To explore the repeatability and stability, the developed QCM sensor was hybridised and de-hybridised between P-DNA and T-DNA. The experiment was repeated using the same concentrations and circumstances. There are some reports published on the de-hybridisation of T-DNA, including dipping the sensor in 1 mM HCl twice, each time for 30 s [51] and dipping the sensor in 0.1 M NaOH for 10 s followed by DI water rinsing [59]. However, this experiment used 0.5 M NaOH (in 3 M NaCl at a 1:1 ratio) for de-hybridisation [60]. As shown in Figure 13, after three cycles of de-hybridisation and re-hybridisation, the second and third hybridisation produced 82% and 80% of the first hybridisation signal, respectively.

In this study, regeneration steps removed the DNA SAM layer, thiolate surface and oxidised Au sensor surface. The regenerated sensor frequency shifted positively (~+10 Hz) compared to the pristine QC, as shown in Figure 13. The proclaimed efficiency of sensor regeneration using NaBH₄ is about 90% [61]. Ultrasonication can remove the physisorbed contaminants and break the covalent bonds by cavitation (20–70 K Pascals and localised temperature up to 5000 K) [62]. Plasma cleaning/etching (here we used Ar gas plasma) is an effective and efficient technique to remove metal oxide layers (a few nanometres) [63]. The energised Ar ions are enough to knock out a few atomic layers of the sensor surface (Au surface), which might be thiolated Au (Au-S) and oxidised Au, and those exhibit a positive shift in the sensor frequency. This developed protocol has 100% efficiency in sensor regeneration and creates a highly hydrophilic Au surface (supposed to have +ve charge), which is essential for probe (−ve charged Au-S DNA) incubation. In fact, each sensor could regenerate more than 15 times in our case study, and the generated sensor could be used as new for further experiments.

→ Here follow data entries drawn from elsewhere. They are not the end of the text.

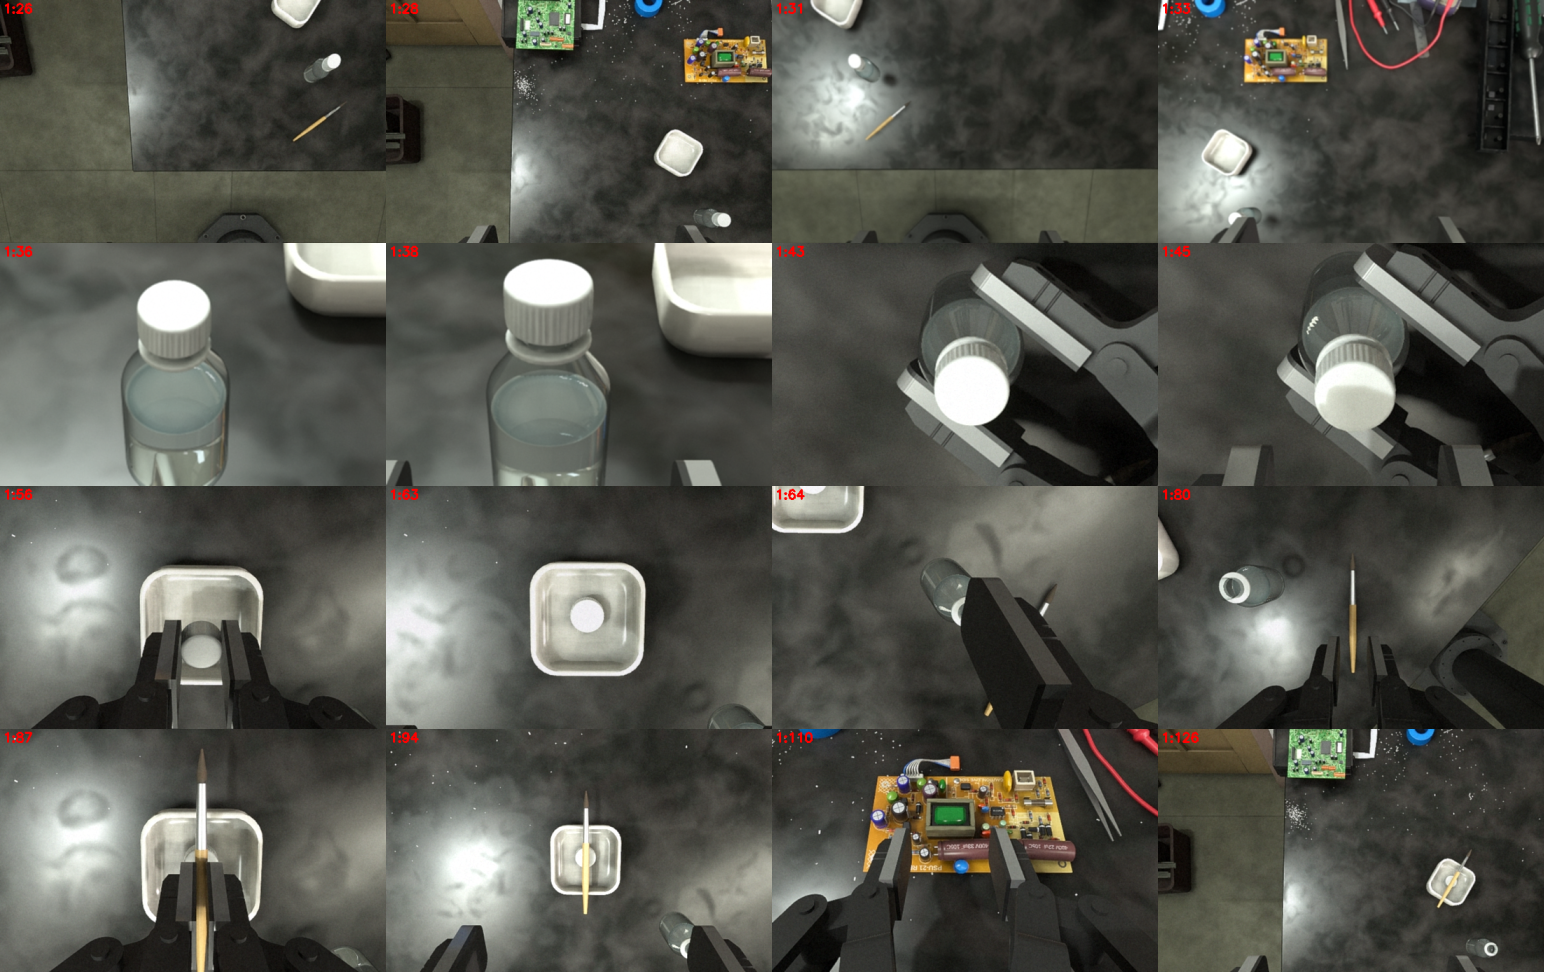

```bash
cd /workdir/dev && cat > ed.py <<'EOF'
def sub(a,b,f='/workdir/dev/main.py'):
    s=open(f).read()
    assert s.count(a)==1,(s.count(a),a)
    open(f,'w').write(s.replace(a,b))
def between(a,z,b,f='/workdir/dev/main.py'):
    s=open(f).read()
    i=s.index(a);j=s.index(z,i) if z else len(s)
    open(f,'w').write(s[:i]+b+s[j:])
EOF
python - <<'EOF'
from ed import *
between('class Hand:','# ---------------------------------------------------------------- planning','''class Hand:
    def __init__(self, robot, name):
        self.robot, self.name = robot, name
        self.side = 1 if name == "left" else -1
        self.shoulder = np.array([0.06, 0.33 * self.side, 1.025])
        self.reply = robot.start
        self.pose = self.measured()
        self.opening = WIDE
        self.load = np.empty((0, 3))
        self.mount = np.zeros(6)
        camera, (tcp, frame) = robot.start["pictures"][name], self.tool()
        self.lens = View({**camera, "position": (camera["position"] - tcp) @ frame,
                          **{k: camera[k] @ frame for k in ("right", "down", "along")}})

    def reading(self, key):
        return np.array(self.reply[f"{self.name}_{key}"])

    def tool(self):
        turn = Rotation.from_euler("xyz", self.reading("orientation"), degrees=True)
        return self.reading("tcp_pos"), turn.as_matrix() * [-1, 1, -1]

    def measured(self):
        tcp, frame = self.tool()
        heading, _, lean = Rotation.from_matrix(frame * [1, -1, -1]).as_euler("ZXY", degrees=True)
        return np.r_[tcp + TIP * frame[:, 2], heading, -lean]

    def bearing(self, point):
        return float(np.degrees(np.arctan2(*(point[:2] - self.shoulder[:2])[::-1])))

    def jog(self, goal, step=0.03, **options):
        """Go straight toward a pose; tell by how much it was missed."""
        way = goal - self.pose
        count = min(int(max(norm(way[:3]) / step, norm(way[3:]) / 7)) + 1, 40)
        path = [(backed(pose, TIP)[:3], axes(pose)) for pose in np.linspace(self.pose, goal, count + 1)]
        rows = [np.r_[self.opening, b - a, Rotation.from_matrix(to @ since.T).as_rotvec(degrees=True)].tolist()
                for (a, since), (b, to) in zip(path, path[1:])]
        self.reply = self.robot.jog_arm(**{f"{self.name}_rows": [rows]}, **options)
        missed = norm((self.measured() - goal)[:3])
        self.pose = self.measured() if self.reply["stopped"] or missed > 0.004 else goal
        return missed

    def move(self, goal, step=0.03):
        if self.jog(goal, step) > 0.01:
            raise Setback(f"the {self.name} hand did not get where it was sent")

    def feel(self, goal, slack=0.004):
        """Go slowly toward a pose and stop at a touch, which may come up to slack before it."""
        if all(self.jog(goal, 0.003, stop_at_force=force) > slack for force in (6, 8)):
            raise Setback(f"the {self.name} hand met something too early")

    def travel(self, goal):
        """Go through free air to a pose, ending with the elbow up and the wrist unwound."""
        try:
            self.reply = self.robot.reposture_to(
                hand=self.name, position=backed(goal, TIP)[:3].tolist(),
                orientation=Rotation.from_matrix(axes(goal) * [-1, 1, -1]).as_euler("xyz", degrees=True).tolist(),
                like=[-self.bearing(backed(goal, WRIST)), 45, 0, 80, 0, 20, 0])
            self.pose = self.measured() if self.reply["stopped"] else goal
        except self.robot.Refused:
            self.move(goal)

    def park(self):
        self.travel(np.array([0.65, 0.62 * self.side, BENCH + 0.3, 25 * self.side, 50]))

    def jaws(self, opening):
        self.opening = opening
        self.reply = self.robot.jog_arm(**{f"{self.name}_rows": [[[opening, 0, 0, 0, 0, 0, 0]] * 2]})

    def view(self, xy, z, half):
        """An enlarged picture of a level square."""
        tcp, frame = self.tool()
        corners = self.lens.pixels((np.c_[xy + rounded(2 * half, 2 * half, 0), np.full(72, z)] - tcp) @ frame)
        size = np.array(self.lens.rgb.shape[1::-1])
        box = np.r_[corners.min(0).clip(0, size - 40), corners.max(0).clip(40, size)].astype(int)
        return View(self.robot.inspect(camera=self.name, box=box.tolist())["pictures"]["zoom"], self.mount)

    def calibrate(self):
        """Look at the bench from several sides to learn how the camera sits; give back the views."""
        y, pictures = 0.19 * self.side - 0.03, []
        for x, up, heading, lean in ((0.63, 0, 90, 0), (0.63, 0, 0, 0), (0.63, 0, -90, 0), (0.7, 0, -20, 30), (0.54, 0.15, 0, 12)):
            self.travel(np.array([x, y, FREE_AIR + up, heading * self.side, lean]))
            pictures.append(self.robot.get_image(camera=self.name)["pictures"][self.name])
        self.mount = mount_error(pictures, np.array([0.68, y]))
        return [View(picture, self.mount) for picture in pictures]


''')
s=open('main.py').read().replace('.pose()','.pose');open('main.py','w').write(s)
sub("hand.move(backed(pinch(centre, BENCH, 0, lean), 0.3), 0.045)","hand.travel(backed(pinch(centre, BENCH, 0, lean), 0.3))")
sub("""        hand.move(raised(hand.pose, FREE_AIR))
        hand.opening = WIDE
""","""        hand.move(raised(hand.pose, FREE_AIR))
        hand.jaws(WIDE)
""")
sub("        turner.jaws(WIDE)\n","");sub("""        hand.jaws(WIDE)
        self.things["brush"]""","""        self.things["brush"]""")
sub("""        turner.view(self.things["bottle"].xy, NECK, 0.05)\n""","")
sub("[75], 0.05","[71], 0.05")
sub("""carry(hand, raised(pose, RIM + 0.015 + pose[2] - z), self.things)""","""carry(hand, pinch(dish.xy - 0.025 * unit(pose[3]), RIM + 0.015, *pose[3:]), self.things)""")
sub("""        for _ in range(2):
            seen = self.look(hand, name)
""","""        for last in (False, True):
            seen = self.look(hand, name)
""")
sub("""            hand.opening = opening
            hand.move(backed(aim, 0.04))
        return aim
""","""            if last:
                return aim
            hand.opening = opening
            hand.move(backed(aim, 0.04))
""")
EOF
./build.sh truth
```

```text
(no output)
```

3.9. Shelf-Life of the Developed Sensor

The analytical performance of the developed sensor was also evaluated over a month, as shown in Figure 14. Sensor stability was assessed every 5 days for 45 days, and frequency responses were measured. The results showed that the sensors were effectively preserved for a certain period and later degraded gradually. The biosensor generated a stable response over 25 days with a deviation of −12 Hz, the value of which corresponds to the blank QC variation with DPEC water, and further degradation might be attributed to the denaturalisation of P-DNA strands from the sensor. This establishes the shelf-life of the biosensor over the specified duration.

4. Conclusions

In summary, the developed QCM-based biosensors were able to detect the SARS-CoV-2-related DNA (T-DNA) and RNAs (samples from the hospitals). The proposed dry-QCM method brought high stability, a fast response time and mitigated the usage of wet reagents during the measurement. Temperature-assisted incubation enhanced the P-DNA SAM formation on the sensor surface. Contact angle measurements, AFM, and XPS provided adequate evidence of P-DNA SAM formation, thiol interactions via Au-S bond formation, and probe–target hybridisation. The developed sensor is particular to the T-DNA and COVID-19 RNA (from nasopharyngeal swab) samples. The obtained LoD was 1.03 PM for T-DNA, and the shelf life of the developed sensor was 25 days. Re-use of the developed sensor is possible for up to 5 times, and in terms of regeneration, the sensor is able to be extended more than 15 times.